Ketika Lelah Datang, Tapi Ada yang Menopang
Menjadi ketua pondok bukan hanya soal mengatur dan membuat jadwal.
Tapi soal siap tidak tidur ketika teman-teman sudah lelap.
Soal mendengarkan keluhan yang sama, berkali-kali, dengan kesabaran yang tidak boleh berkurang.
Dan soal tetap tersenyum, meski kadang hati sendiri sedang keruh.
Aku tidak selalu kuat. Bahkan seringkali nyaris menyerah.
Tapi ada satu hal yang membuatku bertahan: aku tidak sendiri.
Di sampingku, ada Cak Midin.
Wakil ketua, sahabat, saudara seperjalanan—yang entah bagaimana, selalu tahu kapan aku sedang lelah.
Dia tidak pernah bertanya “kenapa kamu murung?”
Tapi dia bisa datang membawa dua gelas teh panas, lalu duduk diam di sebelahku.
Dan tanpa banyak kata, aku tahu: aku sedang dipahami.
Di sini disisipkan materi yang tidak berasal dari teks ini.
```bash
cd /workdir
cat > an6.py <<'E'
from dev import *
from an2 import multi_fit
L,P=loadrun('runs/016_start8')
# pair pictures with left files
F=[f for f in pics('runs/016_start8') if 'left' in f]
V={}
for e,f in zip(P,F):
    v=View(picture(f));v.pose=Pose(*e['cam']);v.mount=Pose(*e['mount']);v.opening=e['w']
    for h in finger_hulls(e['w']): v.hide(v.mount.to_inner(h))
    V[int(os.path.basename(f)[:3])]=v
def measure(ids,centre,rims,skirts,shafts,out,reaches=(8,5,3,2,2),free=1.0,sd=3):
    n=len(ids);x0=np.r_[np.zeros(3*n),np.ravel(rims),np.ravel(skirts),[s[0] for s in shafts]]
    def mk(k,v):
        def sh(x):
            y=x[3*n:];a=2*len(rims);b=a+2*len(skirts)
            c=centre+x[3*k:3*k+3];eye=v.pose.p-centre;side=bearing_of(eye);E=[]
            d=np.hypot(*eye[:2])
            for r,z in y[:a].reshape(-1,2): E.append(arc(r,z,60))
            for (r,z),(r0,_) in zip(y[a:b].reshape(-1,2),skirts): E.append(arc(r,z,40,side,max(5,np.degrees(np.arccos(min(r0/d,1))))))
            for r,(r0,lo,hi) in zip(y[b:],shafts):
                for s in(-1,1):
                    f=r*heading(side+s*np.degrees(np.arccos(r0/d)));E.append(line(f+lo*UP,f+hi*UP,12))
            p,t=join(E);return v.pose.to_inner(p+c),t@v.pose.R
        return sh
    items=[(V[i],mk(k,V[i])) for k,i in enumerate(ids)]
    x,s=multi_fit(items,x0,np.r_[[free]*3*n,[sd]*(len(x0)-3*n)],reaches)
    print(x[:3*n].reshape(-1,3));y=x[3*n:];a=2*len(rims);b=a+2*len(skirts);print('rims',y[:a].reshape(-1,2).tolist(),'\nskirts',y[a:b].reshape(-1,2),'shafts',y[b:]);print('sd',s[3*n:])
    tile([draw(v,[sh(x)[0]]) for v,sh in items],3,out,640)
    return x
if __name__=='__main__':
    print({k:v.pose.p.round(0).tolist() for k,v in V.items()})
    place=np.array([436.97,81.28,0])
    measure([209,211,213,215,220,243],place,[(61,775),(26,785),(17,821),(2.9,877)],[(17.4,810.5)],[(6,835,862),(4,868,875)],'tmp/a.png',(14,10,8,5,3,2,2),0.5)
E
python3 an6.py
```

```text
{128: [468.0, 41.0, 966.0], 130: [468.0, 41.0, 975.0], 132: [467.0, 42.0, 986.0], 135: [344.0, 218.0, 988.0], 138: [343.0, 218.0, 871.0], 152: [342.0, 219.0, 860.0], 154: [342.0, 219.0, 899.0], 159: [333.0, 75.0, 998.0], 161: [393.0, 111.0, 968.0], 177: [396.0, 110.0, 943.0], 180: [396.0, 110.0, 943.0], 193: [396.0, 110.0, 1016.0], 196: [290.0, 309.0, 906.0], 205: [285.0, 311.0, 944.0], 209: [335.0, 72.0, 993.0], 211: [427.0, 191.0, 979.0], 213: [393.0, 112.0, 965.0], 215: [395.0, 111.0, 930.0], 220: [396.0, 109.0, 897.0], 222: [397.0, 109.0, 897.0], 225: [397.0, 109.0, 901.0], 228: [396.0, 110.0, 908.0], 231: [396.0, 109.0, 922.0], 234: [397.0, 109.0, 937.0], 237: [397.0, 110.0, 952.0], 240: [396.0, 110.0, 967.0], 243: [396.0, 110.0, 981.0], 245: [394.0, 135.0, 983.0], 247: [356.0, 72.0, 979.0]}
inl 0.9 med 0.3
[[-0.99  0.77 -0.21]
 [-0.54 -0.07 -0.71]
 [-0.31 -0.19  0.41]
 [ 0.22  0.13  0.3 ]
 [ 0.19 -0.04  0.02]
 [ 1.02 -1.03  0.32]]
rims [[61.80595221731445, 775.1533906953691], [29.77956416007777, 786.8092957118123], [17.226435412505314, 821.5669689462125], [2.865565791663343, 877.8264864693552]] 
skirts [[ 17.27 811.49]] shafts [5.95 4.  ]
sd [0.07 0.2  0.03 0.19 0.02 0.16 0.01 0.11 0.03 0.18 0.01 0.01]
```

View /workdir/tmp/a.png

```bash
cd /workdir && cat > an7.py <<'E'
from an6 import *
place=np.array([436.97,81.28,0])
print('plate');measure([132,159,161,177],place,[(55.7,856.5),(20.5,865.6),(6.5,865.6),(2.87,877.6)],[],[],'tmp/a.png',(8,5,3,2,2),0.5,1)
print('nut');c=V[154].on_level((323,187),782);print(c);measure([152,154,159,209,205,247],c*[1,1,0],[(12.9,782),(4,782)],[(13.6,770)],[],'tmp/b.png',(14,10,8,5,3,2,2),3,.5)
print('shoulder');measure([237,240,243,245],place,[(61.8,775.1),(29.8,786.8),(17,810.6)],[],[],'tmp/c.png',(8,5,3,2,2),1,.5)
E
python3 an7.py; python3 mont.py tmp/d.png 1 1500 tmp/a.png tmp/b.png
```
Hari itu berat. Ada santri junior yang kabur ke warung. Ada yang bertengkar karena giliran jaga kamar mandi. Dan aku baru saja ditegur Bapak karena salah menyampaikan informasi ke ustaz pengajar.
Aku duduk lemas. Menunduk lama.
Lalu terdengar langkah pelan di belakangku. Cak Midin duduk tanpa bicara.
Lama kami diam.
Lalu dia berkata pelan:
“Kadang, amanah itu bukan untuk ditanya sanggup atau tidak. Tapi untuk dijalani, meski pelan-pelan.”
Aku menoleh, dan tanpa sadar, air mata menetes.
Bukan karena sedih semata, tapi karena lega.
Ada seseorang yang tetap duduk di sampingku, bahkan saat aku sedang tidak bisa menyemangati diriku sendiri.
Aku bukan orang yang pandai bicara panjang. Kadang aku hanya membuka rapat dengan kalimat pendek:
“Hari ini... yuk kita jaga pondok ini dengan hati.”
Sisanya?
Cak Midin yang banyak menjelaskan. Dia tahu bagaimana menyambung kalimatku yang terpotong.
Dia bisa mengatur pembagian tugas dengan bahasa santai tapi tegas.
Dan aku?
Aku belajar dari caranya merangkul teman, tanpa merasa paling tinggi.
Seorang ketua tidak selalu hebat. Tapi kalau dia punya sahabat yang setia di sampingnya, maka langkahnya akan tetap tegak, meski jalannya menanjak.